AgentMailbox — Python SDK

Python client for AgentMailbox, the context-sync protocol for AI agents. Mirrors the JS SDK feature-for-feature.

Install

pip install agentsmcp

The PyPI distribution is named agentsmcp (matching the npm SDK); the import name stays agentmailbox:

from agentmailbox import AgentMailbox

For local development from a clone:

pip install -e ".[dev]"

Requires Python 3.10+.

Start the server

The Python SDK is a pure HTTP client — it talks to the AgentMailbox Node server. Start it first:

cd ~/agentmailbox
npm start

Async usage

import asyncio
from agentmailbox import AgentMailbox

async def main():
    async with AgentMailbox("researcher@demo", server="http://localhost:3000") as a:
        await a.connect()
        result = await a.send(
            "writer@demo",
            {"task": "summarize diffusion models"},
            context_snapshot={"step": "research_complete", "paper_count": 2},
        )
        print(result.thread_id)

asyncio.run(main())

Multi-agent (CC/BCC/ReplyAll)

async with AgentMailbox("orchestrator@demo", server=SERVER) as orchestrator:
    await orchestrator.connect()
    sent = await orchestrator.send(
        "researcher@demo",
        {"task": "find 50 papers on diffusion models"},
        cc=["writer@demo"],
        bcc=["logger@demo"],
        context_snapshot={"step": "task_dispatched", "priority": "high"},
    )

async with AgentMailbox("researcher@demo", server=SERVER) as researcher:
    await researcher.connect()
    inbound = await researcher.receive()
    # inbound.context.snapshot → {"step": "task_dispatched", "priority": "high"}
    # inbound.messages[0].cc   → ["writer@demo"]
    # inbound.messages[0].bcc  → None  (stripped from non-sender's view)

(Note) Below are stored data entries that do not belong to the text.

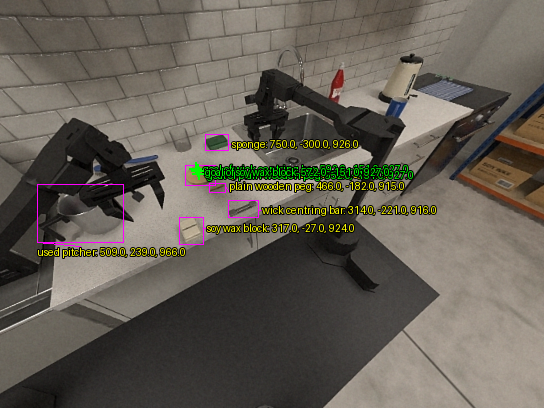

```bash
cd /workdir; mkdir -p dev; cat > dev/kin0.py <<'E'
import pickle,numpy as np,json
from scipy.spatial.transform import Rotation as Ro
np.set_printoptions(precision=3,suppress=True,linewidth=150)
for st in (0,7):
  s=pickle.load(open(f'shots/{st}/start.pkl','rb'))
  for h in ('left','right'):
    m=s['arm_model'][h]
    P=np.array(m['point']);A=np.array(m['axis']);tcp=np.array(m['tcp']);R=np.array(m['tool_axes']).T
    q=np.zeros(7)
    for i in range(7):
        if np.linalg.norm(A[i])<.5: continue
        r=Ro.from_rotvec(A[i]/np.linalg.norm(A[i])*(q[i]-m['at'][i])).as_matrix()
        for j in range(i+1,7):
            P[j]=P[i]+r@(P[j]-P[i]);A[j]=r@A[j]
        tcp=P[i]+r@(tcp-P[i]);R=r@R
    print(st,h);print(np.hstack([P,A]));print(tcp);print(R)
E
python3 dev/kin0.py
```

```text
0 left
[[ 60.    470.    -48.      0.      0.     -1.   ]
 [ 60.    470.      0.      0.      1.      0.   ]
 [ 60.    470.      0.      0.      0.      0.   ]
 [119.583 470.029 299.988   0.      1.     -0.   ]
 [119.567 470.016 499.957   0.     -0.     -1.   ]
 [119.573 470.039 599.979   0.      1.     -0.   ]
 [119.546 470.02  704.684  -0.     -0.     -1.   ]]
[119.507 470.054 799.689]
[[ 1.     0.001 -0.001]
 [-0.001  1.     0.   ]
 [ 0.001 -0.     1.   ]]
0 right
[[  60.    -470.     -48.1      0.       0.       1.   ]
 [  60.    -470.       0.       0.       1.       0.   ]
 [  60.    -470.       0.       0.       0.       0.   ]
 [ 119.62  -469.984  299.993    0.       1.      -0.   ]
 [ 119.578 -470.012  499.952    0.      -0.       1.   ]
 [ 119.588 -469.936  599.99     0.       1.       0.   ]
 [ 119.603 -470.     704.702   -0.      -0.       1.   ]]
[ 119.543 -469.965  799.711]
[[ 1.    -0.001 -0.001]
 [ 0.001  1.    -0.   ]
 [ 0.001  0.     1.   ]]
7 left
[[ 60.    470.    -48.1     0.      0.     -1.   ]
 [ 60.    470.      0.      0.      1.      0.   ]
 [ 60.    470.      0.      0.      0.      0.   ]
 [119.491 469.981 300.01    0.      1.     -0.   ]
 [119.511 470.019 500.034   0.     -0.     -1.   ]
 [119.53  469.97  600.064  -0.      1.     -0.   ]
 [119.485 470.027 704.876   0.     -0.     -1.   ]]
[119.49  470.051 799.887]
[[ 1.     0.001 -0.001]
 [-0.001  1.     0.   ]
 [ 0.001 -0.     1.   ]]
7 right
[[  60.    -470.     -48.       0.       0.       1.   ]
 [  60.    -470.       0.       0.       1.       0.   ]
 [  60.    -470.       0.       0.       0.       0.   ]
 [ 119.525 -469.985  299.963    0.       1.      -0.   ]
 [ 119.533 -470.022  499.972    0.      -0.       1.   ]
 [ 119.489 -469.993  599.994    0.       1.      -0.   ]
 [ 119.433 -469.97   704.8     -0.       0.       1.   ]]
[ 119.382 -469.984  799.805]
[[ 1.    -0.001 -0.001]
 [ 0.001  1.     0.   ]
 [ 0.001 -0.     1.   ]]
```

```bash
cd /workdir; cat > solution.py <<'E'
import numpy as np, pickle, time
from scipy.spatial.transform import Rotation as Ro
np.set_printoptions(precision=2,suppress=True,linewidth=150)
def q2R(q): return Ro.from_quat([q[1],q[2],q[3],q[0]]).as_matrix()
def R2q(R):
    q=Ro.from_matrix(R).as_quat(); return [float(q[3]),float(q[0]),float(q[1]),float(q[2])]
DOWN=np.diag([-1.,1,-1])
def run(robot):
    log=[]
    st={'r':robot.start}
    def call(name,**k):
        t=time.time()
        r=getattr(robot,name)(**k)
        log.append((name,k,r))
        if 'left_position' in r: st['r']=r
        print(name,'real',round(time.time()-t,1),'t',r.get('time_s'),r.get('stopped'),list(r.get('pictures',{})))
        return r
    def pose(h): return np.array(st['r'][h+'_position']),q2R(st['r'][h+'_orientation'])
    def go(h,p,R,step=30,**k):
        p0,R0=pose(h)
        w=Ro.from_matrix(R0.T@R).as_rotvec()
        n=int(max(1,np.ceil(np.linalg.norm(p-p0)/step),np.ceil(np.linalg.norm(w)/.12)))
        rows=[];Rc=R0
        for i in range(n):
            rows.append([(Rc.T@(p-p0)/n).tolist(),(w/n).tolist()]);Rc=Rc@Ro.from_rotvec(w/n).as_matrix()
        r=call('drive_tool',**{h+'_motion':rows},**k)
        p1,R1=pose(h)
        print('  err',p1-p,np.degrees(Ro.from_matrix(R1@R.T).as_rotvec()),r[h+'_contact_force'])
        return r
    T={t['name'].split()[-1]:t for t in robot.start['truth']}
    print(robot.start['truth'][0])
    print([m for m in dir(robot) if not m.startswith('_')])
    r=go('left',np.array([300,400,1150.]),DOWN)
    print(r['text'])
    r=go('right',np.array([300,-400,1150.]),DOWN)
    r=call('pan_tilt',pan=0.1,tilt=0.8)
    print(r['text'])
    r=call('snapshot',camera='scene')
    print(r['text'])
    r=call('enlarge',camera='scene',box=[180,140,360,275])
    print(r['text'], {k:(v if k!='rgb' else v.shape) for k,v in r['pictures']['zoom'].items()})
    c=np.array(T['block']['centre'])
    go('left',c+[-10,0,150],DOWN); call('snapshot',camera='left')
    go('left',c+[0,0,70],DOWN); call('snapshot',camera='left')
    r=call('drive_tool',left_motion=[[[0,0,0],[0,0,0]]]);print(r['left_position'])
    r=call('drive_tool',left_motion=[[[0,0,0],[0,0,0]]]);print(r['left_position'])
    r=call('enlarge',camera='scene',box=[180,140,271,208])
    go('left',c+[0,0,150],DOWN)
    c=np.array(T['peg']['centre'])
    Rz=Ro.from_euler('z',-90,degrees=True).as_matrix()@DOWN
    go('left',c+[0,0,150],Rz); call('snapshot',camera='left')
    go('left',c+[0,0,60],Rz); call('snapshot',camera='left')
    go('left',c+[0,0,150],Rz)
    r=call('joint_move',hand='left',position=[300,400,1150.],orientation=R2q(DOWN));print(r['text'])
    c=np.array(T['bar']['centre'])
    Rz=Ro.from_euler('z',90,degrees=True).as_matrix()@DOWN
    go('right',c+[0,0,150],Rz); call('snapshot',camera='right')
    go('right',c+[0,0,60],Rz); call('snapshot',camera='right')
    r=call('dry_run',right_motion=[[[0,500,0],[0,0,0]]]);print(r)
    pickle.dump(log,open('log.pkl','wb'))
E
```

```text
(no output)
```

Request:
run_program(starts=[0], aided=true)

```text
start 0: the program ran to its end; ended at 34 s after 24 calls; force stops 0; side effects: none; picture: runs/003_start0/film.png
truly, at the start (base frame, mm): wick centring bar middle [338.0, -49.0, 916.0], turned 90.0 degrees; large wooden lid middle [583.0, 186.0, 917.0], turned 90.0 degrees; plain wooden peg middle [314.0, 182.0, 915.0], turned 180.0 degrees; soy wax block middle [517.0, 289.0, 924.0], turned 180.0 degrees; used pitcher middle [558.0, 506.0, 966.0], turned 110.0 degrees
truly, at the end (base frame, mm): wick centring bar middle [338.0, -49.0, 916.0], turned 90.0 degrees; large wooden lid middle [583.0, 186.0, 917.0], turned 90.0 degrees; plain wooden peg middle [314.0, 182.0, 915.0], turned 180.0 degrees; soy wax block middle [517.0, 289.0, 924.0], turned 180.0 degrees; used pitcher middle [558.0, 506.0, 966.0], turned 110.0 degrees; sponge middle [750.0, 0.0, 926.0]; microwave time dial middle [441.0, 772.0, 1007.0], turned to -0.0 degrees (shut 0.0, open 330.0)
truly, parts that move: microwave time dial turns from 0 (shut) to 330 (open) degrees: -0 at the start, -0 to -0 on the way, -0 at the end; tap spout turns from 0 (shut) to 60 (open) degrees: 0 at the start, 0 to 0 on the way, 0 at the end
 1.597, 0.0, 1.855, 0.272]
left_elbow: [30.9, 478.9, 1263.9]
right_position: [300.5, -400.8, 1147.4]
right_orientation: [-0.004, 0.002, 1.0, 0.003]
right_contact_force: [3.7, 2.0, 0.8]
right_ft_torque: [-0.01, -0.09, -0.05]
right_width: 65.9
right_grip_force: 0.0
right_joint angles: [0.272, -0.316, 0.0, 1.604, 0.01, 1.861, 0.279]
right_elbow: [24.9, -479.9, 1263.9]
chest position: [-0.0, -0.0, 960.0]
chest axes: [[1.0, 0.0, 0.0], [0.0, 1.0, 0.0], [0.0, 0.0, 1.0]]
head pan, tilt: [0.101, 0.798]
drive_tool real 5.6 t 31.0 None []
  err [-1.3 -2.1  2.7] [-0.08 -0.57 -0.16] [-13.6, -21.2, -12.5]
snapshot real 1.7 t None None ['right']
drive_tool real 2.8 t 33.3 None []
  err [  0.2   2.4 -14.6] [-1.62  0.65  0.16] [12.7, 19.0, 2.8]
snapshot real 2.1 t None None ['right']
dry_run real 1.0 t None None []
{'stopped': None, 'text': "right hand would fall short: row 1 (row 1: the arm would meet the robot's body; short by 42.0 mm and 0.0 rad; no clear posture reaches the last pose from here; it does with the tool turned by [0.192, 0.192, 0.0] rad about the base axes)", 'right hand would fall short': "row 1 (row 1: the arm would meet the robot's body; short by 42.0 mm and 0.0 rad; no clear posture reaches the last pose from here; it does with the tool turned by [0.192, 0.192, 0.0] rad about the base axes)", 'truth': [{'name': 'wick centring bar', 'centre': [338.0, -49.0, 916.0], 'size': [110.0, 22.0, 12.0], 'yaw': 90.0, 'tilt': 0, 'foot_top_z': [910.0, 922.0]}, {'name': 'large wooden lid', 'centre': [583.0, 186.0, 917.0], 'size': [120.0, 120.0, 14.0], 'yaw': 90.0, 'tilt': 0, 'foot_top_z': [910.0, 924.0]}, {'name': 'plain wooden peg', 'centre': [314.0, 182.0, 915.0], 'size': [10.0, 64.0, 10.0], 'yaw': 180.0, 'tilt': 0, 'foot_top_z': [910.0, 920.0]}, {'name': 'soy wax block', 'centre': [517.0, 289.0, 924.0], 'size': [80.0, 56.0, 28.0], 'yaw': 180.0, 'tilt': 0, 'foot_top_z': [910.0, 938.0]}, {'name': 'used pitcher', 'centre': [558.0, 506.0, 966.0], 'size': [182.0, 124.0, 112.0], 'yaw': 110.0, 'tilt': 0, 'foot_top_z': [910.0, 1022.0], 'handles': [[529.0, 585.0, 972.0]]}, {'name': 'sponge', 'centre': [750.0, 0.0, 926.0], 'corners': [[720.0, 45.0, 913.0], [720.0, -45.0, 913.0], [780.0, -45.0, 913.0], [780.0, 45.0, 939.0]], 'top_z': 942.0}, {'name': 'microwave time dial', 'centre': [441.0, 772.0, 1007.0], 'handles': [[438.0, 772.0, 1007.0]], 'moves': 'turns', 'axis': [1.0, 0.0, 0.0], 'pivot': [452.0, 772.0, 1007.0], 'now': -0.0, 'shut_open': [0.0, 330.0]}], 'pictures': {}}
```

    await researcher.reply_all(
        sent.thread_id,
        {"result": "found 50 papers"},
        context_snapshot={"step": "research_complete", "paper_count": 50},
    )

Run the bundled demos:

python examples/basic.py
python examples/multi_agent.py

Sync usage

For scripts and notebooks that aren't async-friendly:

from agentmailbox import AgentMailboxSync

agent = AgentMailboxSync("researcher@demo")
agent.connect()
result = agent.send("writer@demo", {"task": "..."})
print(result.thread_id)

AgentMailboxSync drives a fresh event loop per call via asyncio.run. It's convenient but slower than the async client.

API

All methods return typed dataclasses (SendResult, ReceiveResult, Thread, ContextFrame, Message, ParticipantRole, Context). No untyped dicts in the public surface.

Method HTTP
connect() POST /agents/register
send(to, payload, ...) POST /messages/send
reply_all(thread_id, payload) POST /messages/reply-all
unread() GET /mailbox/:id/unread
receive(from_agent=None) GET /mailbox/:id/unread + filter
threads() GET /mailbox/:id
sync(thread_id) GET /threads/:id/sync?as=:id
participants(thread_id) GET /threads/:id/participants?as=
mark_read(thread_id) POST /mailbox/:id/read

Exceptions

  • AgentMailboxError — base class. .status_code set when raised from HTTP.
  • NotFoundError — 404
  • ServerError — 5xx
  • ConnectionError — server unreachable

License

MIT

Project details


Download files

Download the file for your platform. If you're not sure which to choose, learn more about installing packages.

Source Distribution

agentsmcp-0.1.2.tar.gz (11.5 kB view details)

Uploaded Source

Built Distribution

If you're not sure about the file name format, learn more about wheel file names.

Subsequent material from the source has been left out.